5 types of fuel cells and their application scenarios

The United States, Japan, Canada, Europe and Australia in the field of fuel cell research and application in the forefront of the world, China from the 1950s, also opened the fuel cell research, in the 1970s, China's fuel cell research reached a climax, but later the enthusiasm was interrupted, in the 1990s, In the case of urgent international energy demand and domestic environmental deterioration, China's fuel cell development has once again become a hot field [5].

2. Fuel cell principle

After more than 200 years of development, fuel cells have gradually stepped out of the laboratory and integrated into human social life. Different types of fuel cells "shine" in different fields with their own performance advantages, but their principles are the same. A fuel cell consists of three parts: anode, cathode and electrolyte. The "power generation" process can be roughly decomposed into the following four steps (the working principle is shown in Figure 2 [6]) :

Under the action of anode catalyst, the fuel gas (hydrogen, methane, methanol, etc.) oxidizes to form cations and give free electrons.

Under the action of the cathode catalyst, the oxide (usually oxygen) undergoes a reduction reaction to obtain electrons and anions.
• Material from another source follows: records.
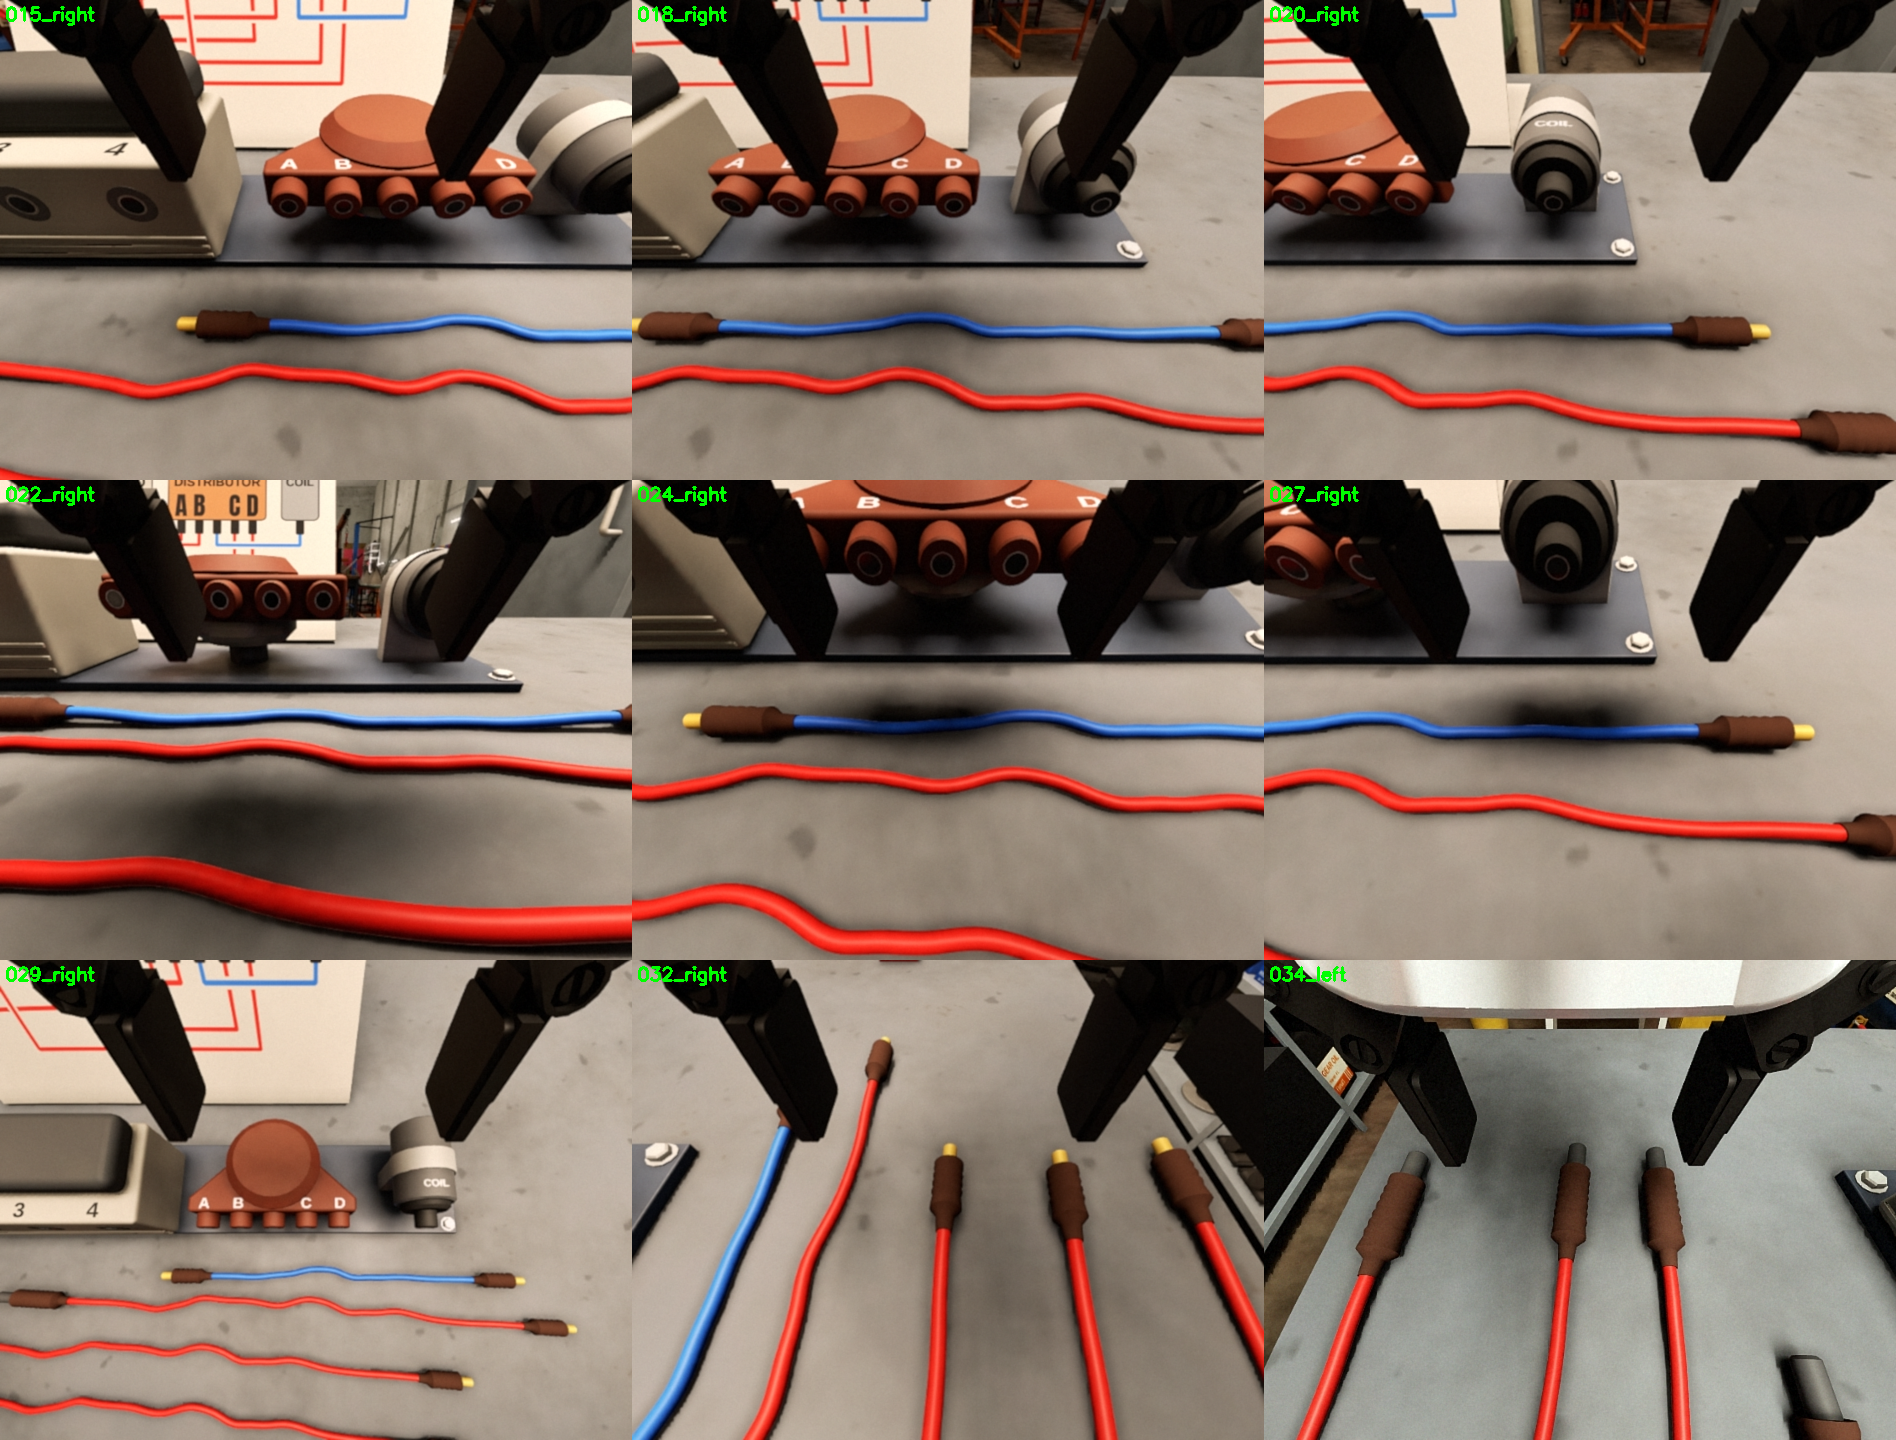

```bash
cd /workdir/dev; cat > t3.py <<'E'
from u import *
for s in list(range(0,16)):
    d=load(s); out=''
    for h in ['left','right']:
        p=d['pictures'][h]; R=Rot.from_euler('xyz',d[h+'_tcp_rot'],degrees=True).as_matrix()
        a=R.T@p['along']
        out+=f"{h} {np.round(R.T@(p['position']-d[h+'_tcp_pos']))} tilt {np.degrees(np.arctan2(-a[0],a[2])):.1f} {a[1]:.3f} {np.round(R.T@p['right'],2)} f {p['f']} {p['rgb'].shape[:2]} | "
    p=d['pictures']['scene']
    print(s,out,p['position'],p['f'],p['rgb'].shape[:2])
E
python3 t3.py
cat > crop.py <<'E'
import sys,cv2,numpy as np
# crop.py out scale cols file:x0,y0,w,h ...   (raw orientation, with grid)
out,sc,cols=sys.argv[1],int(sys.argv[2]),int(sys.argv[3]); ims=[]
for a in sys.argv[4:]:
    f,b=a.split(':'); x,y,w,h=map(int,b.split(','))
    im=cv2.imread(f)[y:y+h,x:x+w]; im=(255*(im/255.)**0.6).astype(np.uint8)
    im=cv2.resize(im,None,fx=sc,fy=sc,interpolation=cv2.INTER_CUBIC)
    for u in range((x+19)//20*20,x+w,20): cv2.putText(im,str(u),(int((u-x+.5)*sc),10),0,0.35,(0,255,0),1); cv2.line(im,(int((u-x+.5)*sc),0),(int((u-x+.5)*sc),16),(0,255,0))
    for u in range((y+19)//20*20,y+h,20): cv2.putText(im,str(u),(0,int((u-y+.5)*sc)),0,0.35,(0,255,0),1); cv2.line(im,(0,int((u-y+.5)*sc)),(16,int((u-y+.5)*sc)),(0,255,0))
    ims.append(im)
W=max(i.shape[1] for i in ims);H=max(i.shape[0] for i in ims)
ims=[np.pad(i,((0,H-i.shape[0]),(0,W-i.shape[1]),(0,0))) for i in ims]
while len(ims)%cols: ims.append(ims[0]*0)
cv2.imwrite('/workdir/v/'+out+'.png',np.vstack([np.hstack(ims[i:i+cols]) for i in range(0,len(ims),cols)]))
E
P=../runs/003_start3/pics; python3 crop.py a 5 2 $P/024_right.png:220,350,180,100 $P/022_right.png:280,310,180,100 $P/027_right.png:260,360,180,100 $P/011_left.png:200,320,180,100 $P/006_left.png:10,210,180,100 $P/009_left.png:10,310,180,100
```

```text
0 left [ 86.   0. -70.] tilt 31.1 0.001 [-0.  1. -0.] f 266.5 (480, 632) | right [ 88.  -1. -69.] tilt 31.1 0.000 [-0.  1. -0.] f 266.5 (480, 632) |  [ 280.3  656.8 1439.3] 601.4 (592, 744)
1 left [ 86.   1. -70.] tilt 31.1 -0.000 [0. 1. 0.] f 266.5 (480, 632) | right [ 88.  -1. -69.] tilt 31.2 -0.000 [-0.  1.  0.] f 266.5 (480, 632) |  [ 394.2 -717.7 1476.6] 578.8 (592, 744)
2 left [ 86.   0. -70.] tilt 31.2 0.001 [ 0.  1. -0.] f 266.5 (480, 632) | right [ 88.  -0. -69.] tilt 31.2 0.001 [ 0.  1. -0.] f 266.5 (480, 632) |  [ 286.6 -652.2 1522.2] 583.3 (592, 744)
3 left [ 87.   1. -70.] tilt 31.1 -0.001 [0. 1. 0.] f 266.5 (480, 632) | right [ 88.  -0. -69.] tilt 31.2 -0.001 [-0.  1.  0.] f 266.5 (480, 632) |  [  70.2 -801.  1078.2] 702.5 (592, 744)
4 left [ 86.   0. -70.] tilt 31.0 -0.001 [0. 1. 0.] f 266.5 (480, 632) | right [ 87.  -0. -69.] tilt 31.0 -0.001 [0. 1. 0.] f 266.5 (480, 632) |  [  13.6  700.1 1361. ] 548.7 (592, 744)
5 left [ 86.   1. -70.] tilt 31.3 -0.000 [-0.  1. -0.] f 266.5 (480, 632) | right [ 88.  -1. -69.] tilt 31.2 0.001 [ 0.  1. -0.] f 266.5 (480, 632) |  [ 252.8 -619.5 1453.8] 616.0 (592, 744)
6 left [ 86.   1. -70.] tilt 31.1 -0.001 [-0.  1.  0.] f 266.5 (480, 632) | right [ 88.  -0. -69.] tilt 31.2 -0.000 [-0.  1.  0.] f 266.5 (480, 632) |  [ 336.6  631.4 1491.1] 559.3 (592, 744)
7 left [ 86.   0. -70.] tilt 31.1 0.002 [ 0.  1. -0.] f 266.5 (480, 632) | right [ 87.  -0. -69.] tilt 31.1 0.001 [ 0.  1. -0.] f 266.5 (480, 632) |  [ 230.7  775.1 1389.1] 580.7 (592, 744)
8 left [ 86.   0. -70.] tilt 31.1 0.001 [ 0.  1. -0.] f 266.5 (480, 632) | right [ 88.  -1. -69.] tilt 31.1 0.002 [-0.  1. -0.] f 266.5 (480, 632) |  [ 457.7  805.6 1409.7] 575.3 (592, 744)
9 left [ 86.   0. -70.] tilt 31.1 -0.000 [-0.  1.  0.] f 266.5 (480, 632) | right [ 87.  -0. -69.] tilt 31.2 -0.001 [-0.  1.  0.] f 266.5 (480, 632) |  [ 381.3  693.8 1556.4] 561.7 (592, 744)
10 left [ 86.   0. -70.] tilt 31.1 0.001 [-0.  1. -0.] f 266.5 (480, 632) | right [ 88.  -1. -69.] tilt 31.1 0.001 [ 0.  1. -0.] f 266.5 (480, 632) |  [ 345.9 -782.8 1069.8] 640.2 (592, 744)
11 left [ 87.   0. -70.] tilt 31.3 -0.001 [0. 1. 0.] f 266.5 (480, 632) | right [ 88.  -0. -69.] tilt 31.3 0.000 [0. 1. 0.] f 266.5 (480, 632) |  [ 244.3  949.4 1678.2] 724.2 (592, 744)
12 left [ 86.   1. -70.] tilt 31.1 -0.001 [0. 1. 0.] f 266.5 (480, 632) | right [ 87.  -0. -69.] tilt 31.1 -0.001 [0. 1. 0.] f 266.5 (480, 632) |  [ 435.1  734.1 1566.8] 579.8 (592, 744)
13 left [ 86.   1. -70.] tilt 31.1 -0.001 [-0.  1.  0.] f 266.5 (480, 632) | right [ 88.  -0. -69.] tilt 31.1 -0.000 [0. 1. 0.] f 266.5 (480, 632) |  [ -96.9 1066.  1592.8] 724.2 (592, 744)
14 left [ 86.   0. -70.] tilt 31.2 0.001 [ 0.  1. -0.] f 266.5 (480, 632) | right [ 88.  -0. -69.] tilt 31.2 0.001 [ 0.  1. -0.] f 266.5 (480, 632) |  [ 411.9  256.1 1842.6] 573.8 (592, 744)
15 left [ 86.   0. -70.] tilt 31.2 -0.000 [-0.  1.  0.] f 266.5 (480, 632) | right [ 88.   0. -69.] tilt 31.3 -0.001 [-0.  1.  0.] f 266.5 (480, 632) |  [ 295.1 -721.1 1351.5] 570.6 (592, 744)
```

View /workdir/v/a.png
The cation produced by the anode reaction or the anion produced by the cathode is moved to the opposite electrode through the electrolyte, and the reaction product is generated and discharged outside the battery.

Driven by the potential difference, electrons move from the anode to the cathode through the external circuit, so that the whole reaction process reaches the material balance and charge balance, and the external electrical appliances obtain the electrical energy provided by the fuel cell.

Although the basic principles of different types of fuel cells are similar, usually due to different electrolytes, the carriers allowed to pass through are also different, so there are some differences in the corresponding battery reaction.

3. Fuel cell classification

According to the different electrolytes, fuel cells can be divided into five types: alkaline fuel cell (AFC), phosphor fuel cell (PAFC), fused carbonate fuel cell (MCFC), solid oxide fuel cell (SOFC) and proton exchange membrane fuel cell (PEMFC). Its performance comparison and power generation principle are shown in Table 1 [7-8].

There are currently five fuel cells in different stages of development, but there are also several special types of fuel cells: direct methanol fuel cells (DMFC), regenerative fuel cells (RFC), and direct carbon fuel cells (DCFC).

4. Fuel cell application

Fuel cell provides a new power generation mode to improve energy efficiency and reduce waste emissions, and its own unique advantages determine the important position of fuel cell in a new round of energy revolution.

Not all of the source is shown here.